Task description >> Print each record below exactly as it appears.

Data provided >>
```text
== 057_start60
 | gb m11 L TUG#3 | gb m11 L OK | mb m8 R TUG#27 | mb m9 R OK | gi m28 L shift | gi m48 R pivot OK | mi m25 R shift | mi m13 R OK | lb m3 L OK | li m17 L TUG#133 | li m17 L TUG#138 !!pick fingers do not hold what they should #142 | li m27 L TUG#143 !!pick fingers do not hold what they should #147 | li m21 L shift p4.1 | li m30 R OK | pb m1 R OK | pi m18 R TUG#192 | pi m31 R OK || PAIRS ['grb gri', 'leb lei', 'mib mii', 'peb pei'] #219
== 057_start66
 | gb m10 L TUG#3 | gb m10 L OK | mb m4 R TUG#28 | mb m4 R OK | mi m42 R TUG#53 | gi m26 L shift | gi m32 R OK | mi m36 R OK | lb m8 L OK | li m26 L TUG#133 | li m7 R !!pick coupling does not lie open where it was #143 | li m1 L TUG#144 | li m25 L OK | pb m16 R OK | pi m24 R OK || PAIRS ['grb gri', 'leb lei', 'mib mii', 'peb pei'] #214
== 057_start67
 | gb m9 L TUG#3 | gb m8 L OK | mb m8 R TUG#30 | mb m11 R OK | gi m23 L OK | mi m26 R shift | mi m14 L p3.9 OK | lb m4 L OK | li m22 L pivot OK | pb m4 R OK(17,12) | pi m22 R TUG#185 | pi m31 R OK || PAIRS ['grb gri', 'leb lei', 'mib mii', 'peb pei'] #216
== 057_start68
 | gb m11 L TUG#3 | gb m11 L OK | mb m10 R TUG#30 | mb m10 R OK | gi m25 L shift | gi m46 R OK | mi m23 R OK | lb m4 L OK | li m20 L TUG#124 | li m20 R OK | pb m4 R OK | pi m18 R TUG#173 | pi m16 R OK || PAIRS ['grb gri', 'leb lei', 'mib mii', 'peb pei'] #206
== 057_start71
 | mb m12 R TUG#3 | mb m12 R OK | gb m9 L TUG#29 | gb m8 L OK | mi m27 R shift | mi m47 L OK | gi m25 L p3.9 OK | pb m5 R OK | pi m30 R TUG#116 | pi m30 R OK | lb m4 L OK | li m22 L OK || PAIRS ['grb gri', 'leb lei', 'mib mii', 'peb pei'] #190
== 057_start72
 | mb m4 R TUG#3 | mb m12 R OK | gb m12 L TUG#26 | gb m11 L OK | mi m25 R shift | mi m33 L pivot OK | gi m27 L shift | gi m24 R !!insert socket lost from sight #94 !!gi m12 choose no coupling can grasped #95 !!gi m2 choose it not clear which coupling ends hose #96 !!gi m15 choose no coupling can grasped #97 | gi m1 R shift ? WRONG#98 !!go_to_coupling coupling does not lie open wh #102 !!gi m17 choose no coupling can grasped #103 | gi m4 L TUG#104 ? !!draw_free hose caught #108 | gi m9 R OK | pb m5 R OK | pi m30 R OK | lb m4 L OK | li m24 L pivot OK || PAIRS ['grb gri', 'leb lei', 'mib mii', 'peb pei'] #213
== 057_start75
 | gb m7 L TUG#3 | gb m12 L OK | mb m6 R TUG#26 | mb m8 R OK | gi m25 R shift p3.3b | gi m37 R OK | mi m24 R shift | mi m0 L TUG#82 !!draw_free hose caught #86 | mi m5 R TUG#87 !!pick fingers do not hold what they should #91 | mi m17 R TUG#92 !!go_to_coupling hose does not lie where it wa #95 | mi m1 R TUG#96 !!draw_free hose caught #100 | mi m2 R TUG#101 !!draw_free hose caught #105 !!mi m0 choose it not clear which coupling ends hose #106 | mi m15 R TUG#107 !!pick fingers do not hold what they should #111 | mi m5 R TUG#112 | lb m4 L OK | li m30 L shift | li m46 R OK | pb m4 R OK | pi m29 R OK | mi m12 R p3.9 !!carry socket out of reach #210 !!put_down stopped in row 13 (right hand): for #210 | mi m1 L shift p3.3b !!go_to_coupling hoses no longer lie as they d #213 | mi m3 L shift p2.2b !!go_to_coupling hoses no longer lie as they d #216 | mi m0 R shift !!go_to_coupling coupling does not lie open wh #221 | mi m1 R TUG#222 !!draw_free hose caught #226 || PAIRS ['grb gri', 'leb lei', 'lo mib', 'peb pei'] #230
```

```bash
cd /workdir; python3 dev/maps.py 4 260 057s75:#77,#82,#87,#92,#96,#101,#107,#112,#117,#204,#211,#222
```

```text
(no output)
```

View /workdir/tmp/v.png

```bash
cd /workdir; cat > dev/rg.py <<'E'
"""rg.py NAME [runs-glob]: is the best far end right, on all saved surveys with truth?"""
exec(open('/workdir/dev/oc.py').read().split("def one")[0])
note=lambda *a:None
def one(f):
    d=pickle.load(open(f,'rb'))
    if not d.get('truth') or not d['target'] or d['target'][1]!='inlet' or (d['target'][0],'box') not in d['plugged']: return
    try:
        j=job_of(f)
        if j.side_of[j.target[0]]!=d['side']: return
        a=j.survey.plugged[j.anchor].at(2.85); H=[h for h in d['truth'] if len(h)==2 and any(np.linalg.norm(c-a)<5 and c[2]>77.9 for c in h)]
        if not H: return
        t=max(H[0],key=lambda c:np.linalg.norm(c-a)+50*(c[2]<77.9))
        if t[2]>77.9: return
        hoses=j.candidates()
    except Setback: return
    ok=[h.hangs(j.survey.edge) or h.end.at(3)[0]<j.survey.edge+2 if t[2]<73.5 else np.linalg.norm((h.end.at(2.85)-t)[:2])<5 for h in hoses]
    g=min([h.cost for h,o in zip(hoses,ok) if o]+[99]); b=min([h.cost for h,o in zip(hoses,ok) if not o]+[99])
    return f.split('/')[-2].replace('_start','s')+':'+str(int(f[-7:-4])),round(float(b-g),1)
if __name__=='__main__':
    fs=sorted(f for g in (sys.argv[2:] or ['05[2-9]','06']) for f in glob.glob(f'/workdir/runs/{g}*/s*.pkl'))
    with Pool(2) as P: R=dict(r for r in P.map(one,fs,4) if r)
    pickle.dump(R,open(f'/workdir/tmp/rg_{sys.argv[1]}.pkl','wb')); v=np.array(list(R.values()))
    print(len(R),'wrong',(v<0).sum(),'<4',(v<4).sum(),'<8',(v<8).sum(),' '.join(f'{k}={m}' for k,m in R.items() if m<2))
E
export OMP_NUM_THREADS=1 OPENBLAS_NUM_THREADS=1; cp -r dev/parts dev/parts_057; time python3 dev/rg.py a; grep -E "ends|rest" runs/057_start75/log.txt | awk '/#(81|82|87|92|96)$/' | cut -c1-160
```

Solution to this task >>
```text
== 057_start60
 | gb m11 L TUG#3 | gb m11 L OK | mb m8 R TUG#27 | mb m9 R OK | gi m28 L shift | gi m48 R pivot OK | mi m25 R shift | mi m13 R OK | lb m3 L OK | li m17 L TUG#133 | li m17 L TUG#138 !!pick fingers do not hold what they should #142 | li m27 L TUG#143 !!pick fingers do not hold what they should #147 | li m21 L shift p4.1 | li m30 R OK | pb m1 R OK | pi m18 R TUG#192 | pi m31 R OK || PAIRS ['grb gri', 'leb lei', 'mib mii', 'peb pei'] #219
== 057_start66
 | gb m10 L TUG#3 | gb m10 L OK | mb m4 R TUG#28 | mb m4 R OK | mi m42 R TUG#53 | gi m26 L shift | gi m32 R OK | mi m36 R OK | lb m8 L OK | li m26 L TUG#133 | li m7 R !!pick coupling does not lie open where it was #143 | li m1 L TUG#144 | li m25 L OK | pb m16 R OK | pi m24 R OK || PAIRS ['grb gri', 'leb lei', 'mib mii', 'peb pei'] #214
== 057_start67
 | gb m9 L TUG#3 | gb m8 L OK | mb m8 R TUG#30 | mb m11 R OK | gi m23 L OK | mi m26 R shift | mi m14 L p3.9 OK | lb m4 L OK | li m22 L pivot OK | pb m4 R OK(17,12) | pi m22 R TUG#185 | pi m31 R OK || PAIRS ['grb gri', 'leb lei', 'mib mii', 'peb pei'] #216
== 057_start68
 | gb m11 L TUG#3 | gb m11 L OK | mb m10 R TUG#30 | mb m10 R OK | gi m25 L shift | gi m46 R OK | mi m23 R OK | lb m4 L OK | li m20 L TUG#124 | li m20 R OK | pb m4 R OK | pi m18 R TUG#173 | pi m16 R OK || PAIRS ['grb gri', 'leb lei', 'mib mii', 'peb pei'] #206
== 057_start71
 | mb m12 R TUG#3 | mb m12 R OK | gb m9 L TUG#29 | gb m8 L OK | mi m27 R shift | mi m47 L OK | gi m25 L p3.9 OK | pb m5 R OK | pi m30 R TUG#116 | pi m30 R OK | lb m4 L OK | li m22 L OK || PAIRS ['grb gri', 'leb lei', 'mib mii', 'peb pei'] #190
== 057_start72
 | mb m4 R TUG#3 | mb m12 R OK | gb m12 L TUG#26 | gb m11 L OK | mi m25 R shift | mi m33 L pivot OK | gi m27 L shift | gi m24 R !!insert socket lost from sight #94 !!gi m12 choose no coupling can grasped #95 !!gi m2 choose it not clear which coupling ends hose #96 !!gi m15 choose no coupling can grasped #97 | gi m1 R shift ? WRONG#98 !!go_to_coupling coupling does not lie open wh #102 !!gi m17 choose no coupling can grasped #103 | gi m4 L TUG#104 ? !!draw_free hose caught #108 | gi m9 R OK | pb m5 R OK | pi m30 R OK | lb m4 L OK | li m24 L pivot OK || PAIRS ['grb gri', 'leb lei', 'mib mii', 'peb pei'] #213
== 057_start75
 | gb m7 L TUG#3 | gb m12 L OK | mb m6 R TUG#26 | mb m8 R OK | gi m25 R shift p3.3b | gi m37 R OK | mi m24 R shift | mi m0 L TUG#82 !!draw_free hose caught #86 | mi m5 R TUG#87 !!pick fingers do not hold what they should #91 | mi m17 R TUG#92 !!go_to_coupling hose does not lie where it wa #95 | mi m1 R TUG#96 !!draw_free hose caught #100 | mi m2 R TUG#101 !!draw_free hose caught #105 !!mi m0 choose it not clear which coupling ends hose #106 | mi m15 R TUG#107 !!pick fingers do not hold what they should #111 | mi m5 R TUG#112 | lb m4 L OK | li m30 L shift | li m46 R OK | pb m4 R OK | pi m29 R OK | mi m12 R p3.9 !!carry socket out of reach #210 !!put_down stopped in row 13 (right hand): for #210 | mi m1 L shift p3.3b !!go_to_coupling hoses no longer lie as they d #213 | mi m3 L shift p2.2b !!go_to_coupling hoses no longer lie as they d #216 | mi m0 R shift !!go_to_coupling coupling does not lie open wh #221 | mi m1 R TUG#222 !!draw_free hose caught #226 || PAIRS ['grb gri', 'leb lei', 'lo mib', 'peb pei'] #230
```

```bash
cd /workdir; python3 dev/maps.py 4 260 057s75:#77,#82,#87,#92,#96,#101,#107,#112,#117,#204,#211,#222
```

```text
(no output)
```

View /workdir/tmp/v.png

```bash
cd /workdir; cat > dev/rg.py <<'E'
"""rg.py NAME [runs-glob]: is the best far end right, on all saved surveys with truth?"""
exec(open('/workdir/dev/oc.py').read().split("def one")[0])
note=lambda *a:None
def one(f):
    d=pickle.load(open(f,'rb'))
    if not d.get('truth') or not d['target'] or d['target'][1]!='inlet' or (d['target'][0],'box') not in d['plugged']: return
    try:
        j=job_of(f)
        if j.side_of[j.target[0]]!=d['side']: return
        a=j.survey.plugged[j.anchor].at(2.85); H=[h for h in d['truth'] if len(h)==2 and any(np.linalg.norm(c-a)<5 and c[2]>77.9 for c in h)]
        if not H: return
        t=max(H[0],key=lambda c:np.linalg.norm(c-a)+50*(c[2]<77.9))
        if t[2]>77.9: return
        hoses=j.candidates()
    except Setback: return
    ok=[h.hangs(j.survey.edge) or h.end.at(3)[0]<j.survey.edge+2 if t[2]<73.5 else np.linalg.norm((h.end.at(2.85)-t)[:2])<5 for h in hoses]
    g=min([h.cost for h,o in zip(hoses,ok) if o]+[99]); b=min([h.cost for h,o in zip(hoses,ok) if not o]+[99])
    return f.split('/')[-2].replace('_start','s')+':'+str(int(f[-7:-4])),round(float(b-g),1)
if __name__=='__main__':
    fs=sorted(f for g in (sys.argv[2:] or ['05[2-9]','06']) for f in glob.glob(f'/workdir/runs/{g}*/s*.pkl'))
    with Pool(2) as P: R=dict(r for r in P.map(one,fs,4) if r)
    pickle.dump(R,open(f'/workdir/tmp/rg_{sys.argv[1]}.pkl','wb')); v=np.array(list(R.values()))
    print(len(R),'wrong',(v<0).sum(),'<4',(v<4).sum(),'<8',(v<8).sum(),' '.join(f'{k}={m}' for k,m in R.items() if m<2))
E
export OMP_NUM_THREADS=1 OPENBLAS_NUM_THREADS=1; cp -r dev/parts dev/parts_057; time python3 dev/rg.py a; grep -E "ends|rest" runs/057_start75/log.txt | awk '/#(81|82|87|92|96)$/' | cut -c1-160
```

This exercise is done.